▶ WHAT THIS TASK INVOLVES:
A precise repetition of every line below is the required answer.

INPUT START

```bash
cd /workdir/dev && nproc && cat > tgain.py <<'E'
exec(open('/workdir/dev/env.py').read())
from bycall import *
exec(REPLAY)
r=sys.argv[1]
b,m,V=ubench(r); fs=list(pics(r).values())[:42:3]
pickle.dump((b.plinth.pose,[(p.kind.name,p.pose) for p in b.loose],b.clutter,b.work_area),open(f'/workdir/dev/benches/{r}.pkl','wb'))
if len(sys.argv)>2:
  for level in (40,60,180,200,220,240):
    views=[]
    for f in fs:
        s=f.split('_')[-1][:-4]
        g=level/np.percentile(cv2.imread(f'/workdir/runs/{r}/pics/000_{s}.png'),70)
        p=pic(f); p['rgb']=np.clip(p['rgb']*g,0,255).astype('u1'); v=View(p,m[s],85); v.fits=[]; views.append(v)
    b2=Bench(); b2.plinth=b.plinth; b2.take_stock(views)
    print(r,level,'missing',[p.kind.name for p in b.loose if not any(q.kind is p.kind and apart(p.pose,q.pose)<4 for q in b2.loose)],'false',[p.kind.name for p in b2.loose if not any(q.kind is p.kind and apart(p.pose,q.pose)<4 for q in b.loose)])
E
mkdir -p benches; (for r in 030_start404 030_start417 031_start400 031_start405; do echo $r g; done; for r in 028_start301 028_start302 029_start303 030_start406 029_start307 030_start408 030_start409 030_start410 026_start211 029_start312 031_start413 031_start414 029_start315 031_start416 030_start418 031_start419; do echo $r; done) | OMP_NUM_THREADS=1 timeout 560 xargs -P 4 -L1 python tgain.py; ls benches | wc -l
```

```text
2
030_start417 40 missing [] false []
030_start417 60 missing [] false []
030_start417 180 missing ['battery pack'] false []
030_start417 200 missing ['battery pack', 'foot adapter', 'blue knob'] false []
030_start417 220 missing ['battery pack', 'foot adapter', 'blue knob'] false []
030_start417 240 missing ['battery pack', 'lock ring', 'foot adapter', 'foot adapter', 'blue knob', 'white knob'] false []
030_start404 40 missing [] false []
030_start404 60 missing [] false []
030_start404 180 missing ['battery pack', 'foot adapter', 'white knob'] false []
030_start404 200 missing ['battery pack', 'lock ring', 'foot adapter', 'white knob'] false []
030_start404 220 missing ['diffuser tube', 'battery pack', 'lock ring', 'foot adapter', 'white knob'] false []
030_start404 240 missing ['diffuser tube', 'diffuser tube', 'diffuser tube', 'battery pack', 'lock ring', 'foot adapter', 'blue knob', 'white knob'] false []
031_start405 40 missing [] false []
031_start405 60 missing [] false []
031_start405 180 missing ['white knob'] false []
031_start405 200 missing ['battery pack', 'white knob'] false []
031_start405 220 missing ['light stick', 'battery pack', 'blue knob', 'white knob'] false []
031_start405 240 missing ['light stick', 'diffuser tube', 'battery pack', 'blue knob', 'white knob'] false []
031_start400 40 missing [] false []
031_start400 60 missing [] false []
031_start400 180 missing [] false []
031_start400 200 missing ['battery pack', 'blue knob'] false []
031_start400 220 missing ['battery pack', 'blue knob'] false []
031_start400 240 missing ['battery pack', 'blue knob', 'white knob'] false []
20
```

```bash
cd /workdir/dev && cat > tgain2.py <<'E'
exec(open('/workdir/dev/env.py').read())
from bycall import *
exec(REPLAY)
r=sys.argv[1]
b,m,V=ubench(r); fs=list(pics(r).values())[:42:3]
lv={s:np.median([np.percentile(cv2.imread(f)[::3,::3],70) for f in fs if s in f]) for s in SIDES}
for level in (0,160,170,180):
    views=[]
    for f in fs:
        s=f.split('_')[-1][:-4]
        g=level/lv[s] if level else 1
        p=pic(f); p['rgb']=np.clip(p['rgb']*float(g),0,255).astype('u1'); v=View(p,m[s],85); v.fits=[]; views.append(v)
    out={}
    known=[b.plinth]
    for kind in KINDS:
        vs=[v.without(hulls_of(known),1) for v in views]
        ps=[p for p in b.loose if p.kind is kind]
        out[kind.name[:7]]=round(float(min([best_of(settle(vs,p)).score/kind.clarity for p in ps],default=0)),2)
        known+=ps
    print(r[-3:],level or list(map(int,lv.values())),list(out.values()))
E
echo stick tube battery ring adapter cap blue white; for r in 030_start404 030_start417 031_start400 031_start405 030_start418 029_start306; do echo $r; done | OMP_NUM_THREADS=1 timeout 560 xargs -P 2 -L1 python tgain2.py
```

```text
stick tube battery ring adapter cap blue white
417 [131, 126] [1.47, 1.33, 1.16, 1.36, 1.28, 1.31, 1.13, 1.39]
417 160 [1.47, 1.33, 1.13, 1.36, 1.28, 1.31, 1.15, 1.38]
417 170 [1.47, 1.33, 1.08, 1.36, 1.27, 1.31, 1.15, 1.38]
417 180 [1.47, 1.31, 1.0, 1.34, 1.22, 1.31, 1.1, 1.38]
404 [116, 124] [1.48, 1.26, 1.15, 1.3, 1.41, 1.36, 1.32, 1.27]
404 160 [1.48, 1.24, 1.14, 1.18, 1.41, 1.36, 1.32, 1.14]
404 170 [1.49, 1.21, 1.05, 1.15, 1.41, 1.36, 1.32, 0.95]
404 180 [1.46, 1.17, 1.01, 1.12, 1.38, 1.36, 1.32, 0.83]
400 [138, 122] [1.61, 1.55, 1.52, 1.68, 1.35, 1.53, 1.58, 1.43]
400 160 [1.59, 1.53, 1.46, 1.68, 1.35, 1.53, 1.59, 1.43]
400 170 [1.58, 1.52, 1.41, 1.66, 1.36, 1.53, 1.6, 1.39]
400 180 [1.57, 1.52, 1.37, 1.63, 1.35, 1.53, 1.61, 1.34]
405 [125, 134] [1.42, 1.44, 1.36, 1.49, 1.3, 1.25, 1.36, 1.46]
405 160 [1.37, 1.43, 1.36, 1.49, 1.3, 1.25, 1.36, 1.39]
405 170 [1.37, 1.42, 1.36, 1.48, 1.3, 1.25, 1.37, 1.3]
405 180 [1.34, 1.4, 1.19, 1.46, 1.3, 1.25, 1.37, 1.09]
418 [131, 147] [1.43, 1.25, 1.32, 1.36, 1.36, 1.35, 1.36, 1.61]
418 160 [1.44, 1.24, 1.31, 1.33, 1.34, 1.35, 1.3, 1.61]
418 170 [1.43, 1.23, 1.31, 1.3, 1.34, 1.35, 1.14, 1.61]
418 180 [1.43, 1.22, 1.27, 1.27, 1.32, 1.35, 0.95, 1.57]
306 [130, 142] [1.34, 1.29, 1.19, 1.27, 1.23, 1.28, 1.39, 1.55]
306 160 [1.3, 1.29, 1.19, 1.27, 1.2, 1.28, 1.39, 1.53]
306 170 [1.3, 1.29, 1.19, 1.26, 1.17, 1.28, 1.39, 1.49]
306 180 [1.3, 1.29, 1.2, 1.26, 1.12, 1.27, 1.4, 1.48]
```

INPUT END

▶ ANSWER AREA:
```bash
cd /workdir/dev && nproc && cat > tgain.py <<'E'
exec(open('/workdir/dev/env.py').read())
from bycall import *
exec(REPLAY)
r=sys.argv[1]
b,m,V=ubench(r); fs=list(pics(r).values())[:42:3]
pickle.dump((b.plinth.pose,[(p.kind.name,p.pose) for p in b.loose],b.clutter,b.work_area),open(f'/workdir/dev/benches/{r}.pkl','wb'))
if len(sys.argv)>2:
  for level in (40,60,180,200,220,240):
    views=[]
    for f in fs:
        s=f.split('_')[-1][:-4]
        g=level/np.percentile(cv2.imread(f'/workdir/runs/{r}/pics/000_{s}.png'),70)
        p=pic(f); p['rgb']=np.clip(p['rgb']*g,0,255).astype('u1'); v=View(p,m[s],85); v.fits=[]; views.append(v)
    b2=Bench(); b2.plinth=b.plinth; b2.take_stock(views)
    print(r,level,'missing',[p.kind.name for p in b.loose if not any(q.kind is p.kind and apart(p.pose,q.pose)<4 for q in b2.loose)],'false',[p.kind.name for p in b2.loose if not any(q.kind is p.kind and apart(p.pose,q.pose)<4 for q in b.loose)])
E
mkdir -p benches; (for r in 030_start404 030_start417 031_start400 031_start405; do echo $r g; done; for r in 028_start301 028_start302 029_start303 030_start406 029_start307 030_start408 030_start409 030_start410 026_start211 029_start312 031_start413 031_start414 029_start315 031_start416 030_start418 031_start419; do echo $r; done) | OMP_NUM_THREADS=1 timeout 560 xargs -P 4 -L1 python tgain.py; ls benches | wc -l
```

```text
2
030_start417 40 missing [] false []
030_start417 60 missing [] false []
030_start417 180 missing ['battery pack'] false []
030_start417 200 missing ['battery pack', 'foot adapter', 'blue knob'] false []
030_start417 220 missing ['battery pack', 'foot adapter', 'blue knob'] false []
030_start417 240 missing ['battery pack', 'lock ring', 'foot adapter', 'foot adapter', 'blue knob', 'white knob'] false []
030_start404 40 missing [] false []
030_start404 60 missing [] false []
030_start404 180 missing ['battery pack', 'foot adapter', 'white knob'] false []
030_start404 200 missing ['battery pack', 'lock ring', 'foot adapter', 'white knob'] false []
030_start404 220 missing ['diffuser tube', 'battery pack', 'lock ring', 'foot adapter', 'white knob'] false []
030_start404 240 missing ['diffuser tube', 'diffuser tube', 'diffuser tube', 'battery pack', 'lock ring', 'foot adapter', 'blue knob', 'white knob'] false []
031_start405 40 missing [] false []
031_start405 60 missing [] false []
031_start405 180 missing ['white knob'] false []
031_start405 200 missing ['battery pack', 'white knob'] false []
031_start405 220 missing ['light stick', 'battery pack', 'blue knob', 'white knob'] false []
031_start405 240 missing ['light stick', 'diffuser tube', 'battery pack', 'blue knob', 'white knob'] false []
031_start400 40 missing [] false []
031_start400 60 missing [] false []
031_start400 180 missing [] false []
031_start400 200 missing ['battery pack', 'blue knob'] false []
031_start400 220 missing ['battery pack', 'blue knob'] false []
031_start400 240 missing ['battery pack', 'blue knob', 'white knob'] false []
20
```

```bash
cd /workdir/dev && cat > tgain2.py <<'E'
exec(open('/workdir/dev/env.py').read())
from bycall import *
exec(REPLAY)
r=sys.argv[1]
b,m,V=ubench(r); fs=list(pics(r).values())[:42:3]
lv={s:np.median([np.percentile(cv2.imread(f)[::3,::3],70) for f in fs if s in f]) for s in SIDES}
for level in (0,160,170,180):
    views=[]
    for f in fs:
        s=f.split('_')[-1][:-4]
        g=level/lv[s] if level else 1
        p=pic(f); p['rgb']=np.clip(p['rgb']*float(g),0,255).astype('u1'); v=View(p,m[s],85); v.fits=[]; views.append(v)
    out={}
    known=[b.plinth]
    for kind in KINDS:
        vs=[v.without(hulls_of(known),1) for v in views]
        ps=[p for p in b.loose if p.kind is kind]
        out[kind.name[:7]]=round(float(min([best_of(settle(vs,p)).score/kind.clarity for p in ps],default=0)),2)
        known+=ps
    print(r[-3:],level or list(map(int,lv.values())),list(out.values()))
E
echo stick tube battery ring adapter cap blue white; for r in 030_start404 030_start417 031_start400 031_start405 030_start418 029_start306; do echo $r; done | OMP_NUM_THREADS=1 timeout 560 xargs -P 2 -L1 python tgain2.py
```

```text
stick tube battery ring adapter cap blue white
417 [131, 126] [1.47, 1.33, 1.16, 1.36, 1.28, 1.31, 1.13, 1.39]
417 160 [1.47, 1.33, 1.13, 1.36, 1.28, 1.31, 1.15, 1.38]
417 170 [1.47, 1.33, 1.08, 1.36, 1.27, 1.31, 1.15, 1.38]
417 180 [1.47, 1.31, 1.0, 1.34, 1.22, 1.31, 1.1, 1.38]
404 [116, 124] [1.48, 1.26, 1.15, 1.3, 1.41, 1.36, 1.32, 1.27]
404 160 [1.48, 1.24, 1.14, 1.18, 1.41, 1.36, 1.32, 1.14]
404 170 [1.49, 1.21, 1.05, 1.15, 1.41, 1.36, 1.32, 0.95]
404 180 [1.46, 1.17, 1.01, 1.12, 1.38, 1.36, 1.32, 0.83]
400 [138, 122] [1.61, 1.55, 1.52, 1.68, 1.35, 1.53, 1.58, 1.43]
400 160 [1.59, 1.53, 1.46, 1.68, 1.35, 1.53, 1.59, 1.43]
400 170 [1.58, 1.52, 1.41, 1.66, 1.36, 1.53, 1.6, 1.39]
400 180 [1.57, 1.52, 1.37, 1.63, 1.35, 1.53, 1.61, 1.34]
405 [125, 134] [1.42, 1.44, 1.36, 1.49, 1.3, 1.25, 1.36, 1.46]
405 160 [1.37, 1.43, 1.36, 1.49, 1.3, 1.25, 1.36, 1.39]
405 170 [1.37, 1.42, 1.36, 1.48, 1.3, 1.25, 1.37, 1.3]
405 180 [1.34, 1.4, 1.19, 1.46, 1.3, 1.25, 1.37, 1.09]
418 [131, 147] [1.43, 1.25, 1.32, 1.36, 1.36, 1.35, 1.36, 1.61]
418 160 [1.44, 1.24, 1.31, 1.33, 1.34, 1.35, 1.3, 1.61]
418 170 [1.43, 1.23, 1.31, 1.3, 1.34, 1.35, 1.14, 1.61]
418 180 [1.43, 1.22, 1.27, 1.27, 1.32, 1.35, 0.95, 1.57]
306 [130, 142] [1.34, 1.29, 1.19, 1.27, 1.23, 1.28, 1.39, 1.55]
306 160 [1.3, 1.29, 1.19, 1.27, 1.2, 1.28, 1.39, 1.53]
306 170 [1.3, 1.29, 1.19, 1.26, 1.17, 1.28, 1.39, 1.49]
306 180 [1.3, 1.29, 1.2, 1.26, 1.12, 1.27, 1.4, 1.48]
```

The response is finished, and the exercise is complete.